The Powell Library Rotunda will echo with centuries worth of music from deceased Europeans and indigenous North and South Americans on Saturday.
There, the UCLA Early Music Ensemble will perform “Imagining the New World,” a concert that focuses on the interactions between Native South and North Americans and Europeans during the colonial era.
“We are presenting a concert of beautiful music in order to springboard into conversations about the uncomfortable histories behind them,” said Ryan Koons, an ethnomusicology graduate student and co-director of “Imagining the New World.”
The performance will feature a series of musical excerpts ranging from European operas with Native American characters to the first-known European transcriptions of Native American song from the pre-1750s colonial era. The ensemble will not only sing these pieces in traditional colonial European languages, such as English, French and Spanish, but also the Native American languages of Guarani, Mi’kmaq and Quechua.
Koons said it can be difficult to perform pieces derived from Native American languages and tunes because certain Native American cultures, such as the Mishegawa, no longer exist. Still, he said, Native American music should not be ignored because it is a vital part of colonial history.
“Early music is a lot broader than people think,” Koons said. “But this music is a vital part of that. I think denying this music weakens the music of the time, and it weakens the history.”
Koons said that in order to represent Native American viewpoints concerning colonial music and history, there will be a written program accompanying the show. It will feature commentary from different perspectives, including UCLA scholars, professors and indigenous Americans.
Art history graduate student, Early Music Ensemble vocalist and native Californian Yve Chavez said some of the colonial history portrayed in “Imagining the New World” has roots in San Gabriel. The Alabado, a hymn introduced to native Californians by the Spanish in the early 1800s, will be performed at the show.
“The Alabado is one of many hymns that Native Americans would sing in church,” Chavez said. “But it wasn’t necessarily by choice.”
Chavez, who researches colonial Latin American art, said these hymns were a tool that some Spanish friars used to indoctrinate Native Americans with Catholicism. These friars often forced Native American converts to sing songs like the Alabado multiple times a day. Disobedience by the Native Americans would sometimes result in corporal punishment, Chavez said.
Chavez is a descendant of the Tongva people, a group native to what is now Los Angeles county. Her ancestors helped build the San Gabriel Mission, which is a part of the Californian mission system. Chavez’s advisor, art history professor Charlene VillaseƱor Black, informed Chavez that the Alabado was a part of “Imagining the New World,” which aligned with Chavez’s dissertation topic on California missions and her heritage. Chavez will be performing the Alabado on Saturday as a member of the ensemble.
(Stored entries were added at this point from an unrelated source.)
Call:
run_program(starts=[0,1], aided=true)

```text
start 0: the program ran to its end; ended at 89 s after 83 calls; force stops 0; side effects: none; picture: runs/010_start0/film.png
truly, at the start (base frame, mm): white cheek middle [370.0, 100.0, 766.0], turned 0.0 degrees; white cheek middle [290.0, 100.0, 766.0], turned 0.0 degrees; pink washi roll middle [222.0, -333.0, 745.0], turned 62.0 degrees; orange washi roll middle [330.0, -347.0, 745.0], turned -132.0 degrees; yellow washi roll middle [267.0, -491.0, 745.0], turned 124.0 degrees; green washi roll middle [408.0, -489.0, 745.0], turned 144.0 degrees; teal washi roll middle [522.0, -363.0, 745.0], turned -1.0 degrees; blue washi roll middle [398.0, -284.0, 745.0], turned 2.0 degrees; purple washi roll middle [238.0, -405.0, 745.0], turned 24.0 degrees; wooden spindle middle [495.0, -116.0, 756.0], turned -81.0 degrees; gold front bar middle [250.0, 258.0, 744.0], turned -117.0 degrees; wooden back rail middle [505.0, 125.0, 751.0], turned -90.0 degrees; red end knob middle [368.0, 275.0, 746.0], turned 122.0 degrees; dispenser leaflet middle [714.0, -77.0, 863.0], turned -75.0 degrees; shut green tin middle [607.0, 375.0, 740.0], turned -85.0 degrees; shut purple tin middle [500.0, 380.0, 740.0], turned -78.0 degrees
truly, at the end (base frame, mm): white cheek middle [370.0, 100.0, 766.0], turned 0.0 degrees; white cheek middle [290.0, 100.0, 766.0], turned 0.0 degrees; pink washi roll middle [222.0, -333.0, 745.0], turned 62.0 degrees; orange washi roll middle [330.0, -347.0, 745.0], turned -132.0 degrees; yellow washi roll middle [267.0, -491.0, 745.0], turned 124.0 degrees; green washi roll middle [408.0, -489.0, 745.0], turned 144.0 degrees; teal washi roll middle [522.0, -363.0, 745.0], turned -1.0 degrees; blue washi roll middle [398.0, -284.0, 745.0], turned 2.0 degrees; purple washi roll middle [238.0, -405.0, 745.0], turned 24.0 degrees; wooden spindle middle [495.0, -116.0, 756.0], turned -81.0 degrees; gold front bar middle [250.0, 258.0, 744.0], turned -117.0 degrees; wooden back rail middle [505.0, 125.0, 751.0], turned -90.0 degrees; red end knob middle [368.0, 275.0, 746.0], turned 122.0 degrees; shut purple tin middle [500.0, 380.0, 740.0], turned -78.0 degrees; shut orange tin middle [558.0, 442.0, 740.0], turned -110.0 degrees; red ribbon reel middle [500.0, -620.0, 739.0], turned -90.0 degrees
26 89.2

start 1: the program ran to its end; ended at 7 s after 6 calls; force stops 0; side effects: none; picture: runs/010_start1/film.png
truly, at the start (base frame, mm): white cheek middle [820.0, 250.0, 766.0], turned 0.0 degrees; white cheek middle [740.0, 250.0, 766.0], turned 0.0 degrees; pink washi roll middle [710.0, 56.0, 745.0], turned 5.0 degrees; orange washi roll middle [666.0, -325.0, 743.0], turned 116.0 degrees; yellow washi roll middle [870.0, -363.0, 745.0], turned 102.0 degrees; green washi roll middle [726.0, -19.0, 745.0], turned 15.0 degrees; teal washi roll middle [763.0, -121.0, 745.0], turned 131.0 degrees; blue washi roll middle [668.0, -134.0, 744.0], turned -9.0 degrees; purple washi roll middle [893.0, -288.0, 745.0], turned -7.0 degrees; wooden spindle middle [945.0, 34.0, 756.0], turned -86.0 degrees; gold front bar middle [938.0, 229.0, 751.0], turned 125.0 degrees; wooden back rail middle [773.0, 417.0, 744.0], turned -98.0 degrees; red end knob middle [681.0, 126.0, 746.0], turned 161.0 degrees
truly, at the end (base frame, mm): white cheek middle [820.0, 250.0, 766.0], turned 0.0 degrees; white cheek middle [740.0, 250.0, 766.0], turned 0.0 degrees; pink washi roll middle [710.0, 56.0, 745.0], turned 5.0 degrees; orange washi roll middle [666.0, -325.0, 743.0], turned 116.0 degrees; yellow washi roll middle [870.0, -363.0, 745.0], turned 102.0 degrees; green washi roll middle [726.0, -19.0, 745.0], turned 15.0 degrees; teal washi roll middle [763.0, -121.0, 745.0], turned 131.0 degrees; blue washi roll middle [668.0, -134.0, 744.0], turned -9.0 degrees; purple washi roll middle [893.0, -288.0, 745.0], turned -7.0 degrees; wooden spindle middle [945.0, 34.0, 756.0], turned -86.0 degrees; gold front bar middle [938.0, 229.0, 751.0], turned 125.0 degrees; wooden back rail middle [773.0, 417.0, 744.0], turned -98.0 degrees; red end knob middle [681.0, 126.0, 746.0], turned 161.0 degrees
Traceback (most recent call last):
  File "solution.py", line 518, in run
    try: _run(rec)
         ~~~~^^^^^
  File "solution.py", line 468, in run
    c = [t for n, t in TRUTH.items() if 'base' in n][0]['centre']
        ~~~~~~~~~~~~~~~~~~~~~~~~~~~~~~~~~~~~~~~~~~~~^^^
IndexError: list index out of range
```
“I don’t think UCLA has ever had a performance of this type of music,” Chavez said. “It is significant that Koons is organizing this event. Indigenous music is definitely a topic that deserves more research.”
Koons said that because early Native American music was transcribed by Europeans from memory, it is often skewed toward the European perspective.
“Koons’ music is trying to draw our attention to the tension between accurately portraying the music of the time and caricaturing it,” said Nick Georgopoulos, an education graduate student and ensemble violist.
Koons said he hopes “Imagining the New World” will enlighten his audience about Native North and South American and colonial interactions.
“I think that educating people about these subaltern, understudied and rarely heard Native American histories is important,” Koons said. “As musicians involved in education, we must use our craft of creating this beautiful, exquisite and ephemeral stuff we call music to create positive change.”
I happen to greatly enjoy Native American music, but I have often wondered why there seems to have been no preColombian stringed instruments, at least that I know of. Lovely flutes and percussion instruments, but no other wind instruments — yet they worked metal — including gold, copper and silver — beautifully. And no strings despite the existence of the bow and the fire starter. Any ideas? Is there anywhere those of us not from the California area could actually hear this concert?